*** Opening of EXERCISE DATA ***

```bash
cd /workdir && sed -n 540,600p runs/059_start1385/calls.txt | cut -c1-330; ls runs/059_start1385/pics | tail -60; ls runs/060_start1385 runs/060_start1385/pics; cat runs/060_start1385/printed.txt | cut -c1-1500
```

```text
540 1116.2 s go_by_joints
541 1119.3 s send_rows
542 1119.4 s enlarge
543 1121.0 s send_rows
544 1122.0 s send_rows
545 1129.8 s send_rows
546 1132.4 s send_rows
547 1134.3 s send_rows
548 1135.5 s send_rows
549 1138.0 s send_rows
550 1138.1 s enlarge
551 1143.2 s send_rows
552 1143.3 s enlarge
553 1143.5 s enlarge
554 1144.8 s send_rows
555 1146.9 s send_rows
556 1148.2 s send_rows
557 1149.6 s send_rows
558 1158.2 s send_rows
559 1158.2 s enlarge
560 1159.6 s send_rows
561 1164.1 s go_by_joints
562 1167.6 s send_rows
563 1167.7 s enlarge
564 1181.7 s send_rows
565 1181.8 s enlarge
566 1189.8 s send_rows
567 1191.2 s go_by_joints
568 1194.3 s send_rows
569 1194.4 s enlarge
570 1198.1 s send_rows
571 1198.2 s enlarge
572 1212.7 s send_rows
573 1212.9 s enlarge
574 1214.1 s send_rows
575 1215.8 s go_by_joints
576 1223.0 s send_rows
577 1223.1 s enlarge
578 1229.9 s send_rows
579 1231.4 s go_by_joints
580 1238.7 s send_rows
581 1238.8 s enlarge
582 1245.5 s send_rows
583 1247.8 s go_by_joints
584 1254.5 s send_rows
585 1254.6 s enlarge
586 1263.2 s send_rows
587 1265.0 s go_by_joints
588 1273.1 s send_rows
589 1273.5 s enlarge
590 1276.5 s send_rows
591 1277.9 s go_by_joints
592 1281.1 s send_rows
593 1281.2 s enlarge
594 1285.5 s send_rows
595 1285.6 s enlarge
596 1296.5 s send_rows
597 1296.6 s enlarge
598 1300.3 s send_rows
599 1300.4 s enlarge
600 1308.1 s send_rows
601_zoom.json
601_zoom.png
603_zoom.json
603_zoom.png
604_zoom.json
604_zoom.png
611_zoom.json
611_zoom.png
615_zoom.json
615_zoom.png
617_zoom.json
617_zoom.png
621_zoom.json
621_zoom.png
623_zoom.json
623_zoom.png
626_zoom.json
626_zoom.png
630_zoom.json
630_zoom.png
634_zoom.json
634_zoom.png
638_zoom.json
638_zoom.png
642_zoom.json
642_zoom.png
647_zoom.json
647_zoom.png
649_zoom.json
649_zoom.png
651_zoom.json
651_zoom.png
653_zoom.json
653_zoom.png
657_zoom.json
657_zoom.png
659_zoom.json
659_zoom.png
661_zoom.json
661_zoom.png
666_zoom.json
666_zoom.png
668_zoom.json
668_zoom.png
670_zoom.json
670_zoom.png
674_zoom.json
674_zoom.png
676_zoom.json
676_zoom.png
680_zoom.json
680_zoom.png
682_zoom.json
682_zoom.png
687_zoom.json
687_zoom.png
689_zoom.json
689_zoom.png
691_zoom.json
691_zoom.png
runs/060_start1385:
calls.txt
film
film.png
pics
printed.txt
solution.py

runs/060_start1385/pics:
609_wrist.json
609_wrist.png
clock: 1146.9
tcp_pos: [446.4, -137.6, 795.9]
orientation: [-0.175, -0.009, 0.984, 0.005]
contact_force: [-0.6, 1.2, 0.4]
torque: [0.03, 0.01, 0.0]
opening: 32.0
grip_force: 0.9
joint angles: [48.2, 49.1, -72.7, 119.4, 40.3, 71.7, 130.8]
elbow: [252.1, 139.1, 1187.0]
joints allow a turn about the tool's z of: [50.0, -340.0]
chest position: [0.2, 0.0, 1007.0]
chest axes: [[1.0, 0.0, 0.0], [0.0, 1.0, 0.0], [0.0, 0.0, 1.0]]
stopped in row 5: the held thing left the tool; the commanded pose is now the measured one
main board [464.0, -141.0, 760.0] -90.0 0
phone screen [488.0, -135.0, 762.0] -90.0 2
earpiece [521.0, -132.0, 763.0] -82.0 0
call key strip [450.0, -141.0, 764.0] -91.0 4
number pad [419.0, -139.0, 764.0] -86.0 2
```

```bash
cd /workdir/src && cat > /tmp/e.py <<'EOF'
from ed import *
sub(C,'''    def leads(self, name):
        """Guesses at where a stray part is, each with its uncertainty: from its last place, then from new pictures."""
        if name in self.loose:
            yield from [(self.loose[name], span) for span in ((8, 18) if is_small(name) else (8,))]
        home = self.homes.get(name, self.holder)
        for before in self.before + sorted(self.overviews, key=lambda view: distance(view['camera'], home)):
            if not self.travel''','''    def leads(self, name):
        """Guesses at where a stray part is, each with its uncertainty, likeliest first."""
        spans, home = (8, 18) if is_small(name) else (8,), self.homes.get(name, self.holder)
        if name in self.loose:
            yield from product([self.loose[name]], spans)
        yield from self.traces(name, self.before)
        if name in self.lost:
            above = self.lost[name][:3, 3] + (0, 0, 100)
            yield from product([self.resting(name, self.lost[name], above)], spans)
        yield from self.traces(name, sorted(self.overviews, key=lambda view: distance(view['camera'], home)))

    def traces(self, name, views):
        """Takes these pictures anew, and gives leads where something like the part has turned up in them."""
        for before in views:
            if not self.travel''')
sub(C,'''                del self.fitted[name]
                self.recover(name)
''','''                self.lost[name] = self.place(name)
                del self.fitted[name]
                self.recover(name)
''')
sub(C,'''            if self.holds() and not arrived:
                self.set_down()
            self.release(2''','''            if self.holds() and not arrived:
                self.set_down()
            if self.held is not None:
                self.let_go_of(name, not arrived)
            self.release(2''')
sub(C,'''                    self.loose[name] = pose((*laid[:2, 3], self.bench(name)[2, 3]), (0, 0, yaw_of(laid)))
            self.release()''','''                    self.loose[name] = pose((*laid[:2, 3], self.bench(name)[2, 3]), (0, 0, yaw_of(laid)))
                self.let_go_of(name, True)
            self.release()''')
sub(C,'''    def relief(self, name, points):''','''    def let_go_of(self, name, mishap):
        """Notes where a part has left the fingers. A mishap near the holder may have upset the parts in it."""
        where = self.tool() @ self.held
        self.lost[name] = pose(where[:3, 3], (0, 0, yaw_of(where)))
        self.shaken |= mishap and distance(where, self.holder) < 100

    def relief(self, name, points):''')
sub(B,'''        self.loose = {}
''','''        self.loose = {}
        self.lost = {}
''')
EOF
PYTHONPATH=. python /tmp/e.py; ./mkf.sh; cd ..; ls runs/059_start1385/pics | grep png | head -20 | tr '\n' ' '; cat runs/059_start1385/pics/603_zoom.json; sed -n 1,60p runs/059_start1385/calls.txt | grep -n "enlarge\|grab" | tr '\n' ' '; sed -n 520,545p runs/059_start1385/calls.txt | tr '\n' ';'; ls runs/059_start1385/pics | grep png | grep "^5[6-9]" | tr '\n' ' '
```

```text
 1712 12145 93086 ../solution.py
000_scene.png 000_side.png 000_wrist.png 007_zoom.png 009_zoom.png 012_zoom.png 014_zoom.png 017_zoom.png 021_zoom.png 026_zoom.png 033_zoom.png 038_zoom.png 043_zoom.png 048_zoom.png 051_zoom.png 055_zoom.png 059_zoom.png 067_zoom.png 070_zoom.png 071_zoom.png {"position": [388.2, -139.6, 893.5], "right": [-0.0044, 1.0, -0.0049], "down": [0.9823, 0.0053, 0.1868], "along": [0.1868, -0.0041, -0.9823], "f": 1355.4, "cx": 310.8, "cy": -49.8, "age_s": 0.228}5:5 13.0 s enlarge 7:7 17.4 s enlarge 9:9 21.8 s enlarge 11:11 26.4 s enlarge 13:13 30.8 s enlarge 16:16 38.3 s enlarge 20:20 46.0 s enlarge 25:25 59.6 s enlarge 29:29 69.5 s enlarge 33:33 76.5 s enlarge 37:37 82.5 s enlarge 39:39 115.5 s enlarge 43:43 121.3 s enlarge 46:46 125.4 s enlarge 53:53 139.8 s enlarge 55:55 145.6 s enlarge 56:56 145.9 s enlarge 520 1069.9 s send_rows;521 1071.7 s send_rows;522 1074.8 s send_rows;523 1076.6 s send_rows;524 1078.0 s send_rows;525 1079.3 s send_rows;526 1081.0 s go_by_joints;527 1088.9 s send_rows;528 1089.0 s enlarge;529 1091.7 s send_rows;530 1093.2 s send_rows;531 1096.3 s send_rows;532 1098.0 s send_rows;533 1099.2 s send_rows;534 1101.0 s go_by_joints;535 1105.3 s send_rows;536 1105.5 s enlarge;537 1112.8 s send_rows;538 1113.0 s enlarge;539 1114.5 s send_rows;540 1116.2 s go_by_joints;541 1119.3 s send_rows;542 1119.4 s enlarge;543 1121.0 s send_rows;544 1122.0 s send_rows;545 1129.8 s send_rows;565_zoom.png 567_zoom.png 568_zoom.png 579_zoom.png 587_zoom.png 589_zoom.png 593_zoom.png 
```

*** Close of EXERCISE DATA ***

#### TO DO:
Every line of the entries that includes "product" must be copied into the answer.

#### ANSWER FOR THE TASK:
            yield from product([self.loose[name]], spans)
            yield from product([self.resting(name, self.lost[name], above)], spans)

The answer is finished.